Unutmayın ki bilimin bize verdiği şey kesinliktir, bilimde “onun fikri, bunun fikri” diye bir kavram olamaz, her fikir metodik olarak test edilir, kanıtlanırsa tutulur, kanıtlanmazsa vazgeçilir. Çok basit ve rahatlatıcı bir durumdur bu. Bilimin kişiselliği veya taraf tutuculuğu yoktur.

İnternet bize bugün çok kolay bilgi ve bilimsel verilere ulaşma gücü veriyor. Ancak bununla beraber inanılmaz kafa karıştırıcı komplo teorileri ve bilgi kirliliği de var ve bu durum oldukça tehlikeli.Özellikle COVID-19 pandemiğinde bilgi kirliliği inanılmaz boyutlara ulaştı ve kişilerin sadece sağlığını değil, yaşamlarını da tehdit ediyor.Bu nedenle öncelikli ricam kendinizi ve sevdiklerinizi bilgi kirliliğinden koruyun. Arkadaşlarınızdan duyduklarınızı, televizyonda seyrettiklerinizi, ve en önemlisi sosyal medyada okuduklarınızı mantık ve sorgu filtresinden geçirin. Sadece işinde uzman olan ve güvenilir insanları ciddiye alın. Soru sormaktan çekinmeyin.
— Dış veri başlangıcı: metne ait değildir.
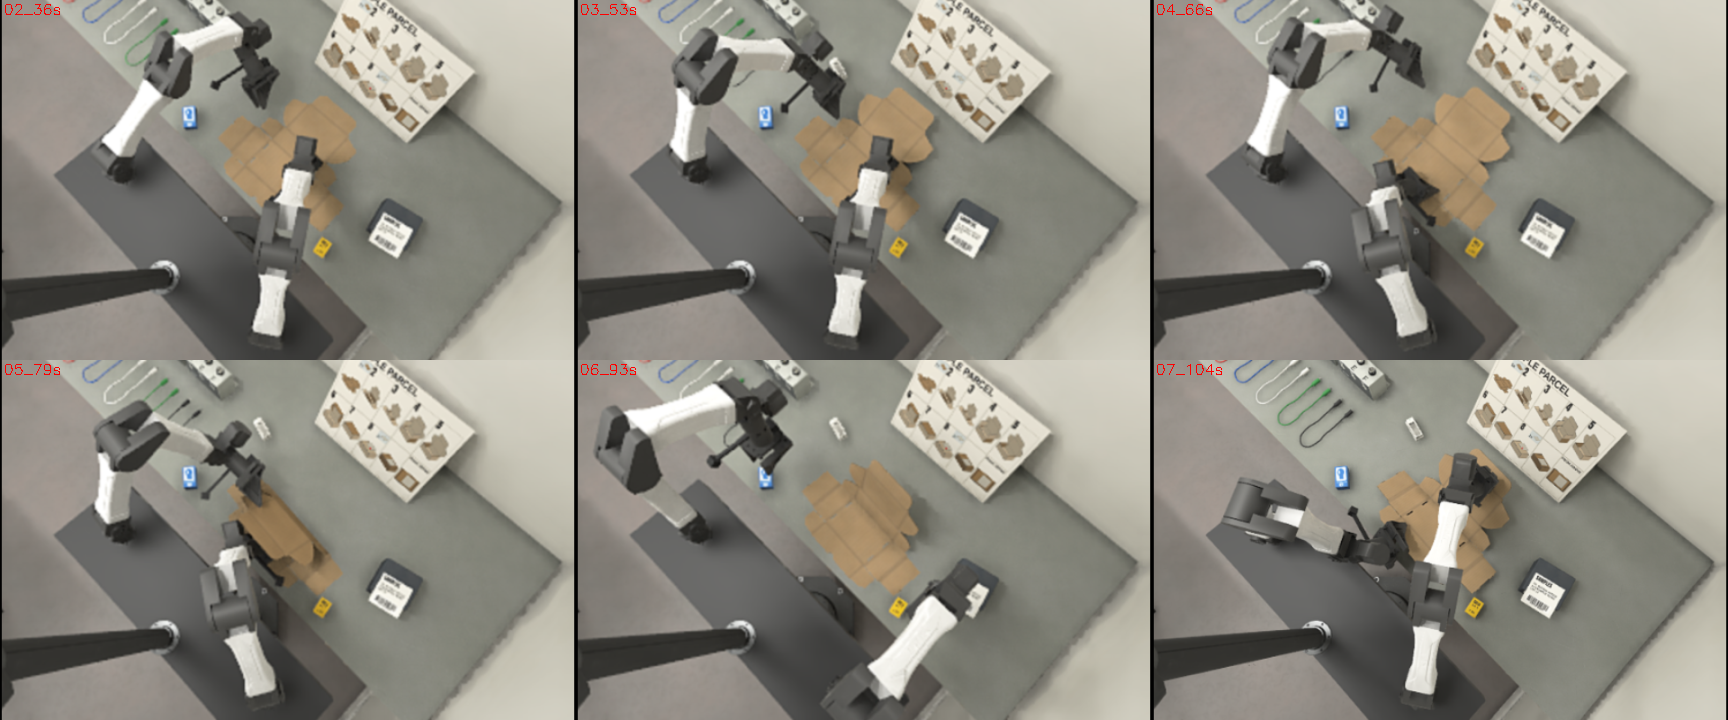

Bunun çok kolay bir testi vardır: bir insan çok kesin ifadelerle “şunu yapın buna iyi gelir” gibi öğütler veriyorsa, ondan “niye” sorusunu cevaplamasını isteyin. Niye olduğunu açıklayamıyorsa, söylediklerini kesinlikle ciddiye almayın.

Teşekkürler.

Ben teşekkür ederim, büyük keyif aldım!

MEHMET BELGİN HAKKINDA 

Lisans eğitimini ITU Deniz Teknolojisi bölümünde tamamladıktan sonra bu bölümde ve ITU Bilişim Enstitüsünde Mühendislik ve Bilimsel Hesaplama alanlarında eş zamanlı iki Master çalışması bitirdi, ve Türkiye’nin ilk hayalet gemi projesi olan “Milgem”1 projesine katkıda bulundu. Master çalışmalarını tamamladıktan sonra Amerika’da Virginia Tech Üniversitesi’nde Bilgisayar Bilimleri konusunda doktoraya kabul edildi. Doktorası sırasında Dünyanın en hızlı 3. Süperbilgisayarı olan “SystemX” sisteminin kurulmasında yer aldı, ve doktora eğitiminin sonuna kadar bilim adamlarının bu sistemi efektif kullanabilmeleri için danışmanlık hizmetleri verdi ve bu sistemin bilimsel yazılımlarından sorumlu oldu.

Doktora eğitiminden sonra 2019 itibarıyla Amerika’nın en iyi 4. mühendislik üniversitesi kabul edilen Georgia Tech Üniversitesinde Araştırmacı Bilim adamı olarak ise başladı, ve kısa sürede bu üniversitenin bilimsel hesaplama merkezinin direktör yardımcılığına yükseldi. Bu görevi çerçevesinde 2017 Nobel ödülüne layık görülen LIGO (Gravitasyonel Dalgalar) bilim adamlarıyla çalışmalar ve yayınlar yaptı ve bu projenin hesaplamalarının yapılması için Georgia Tech’de biri su anda aktif olan, diğeri de 2020 sonuna doğru devreye girecek olan iki adet LIGO süperbilgisayarının kurulumunu gerçekleştirdi.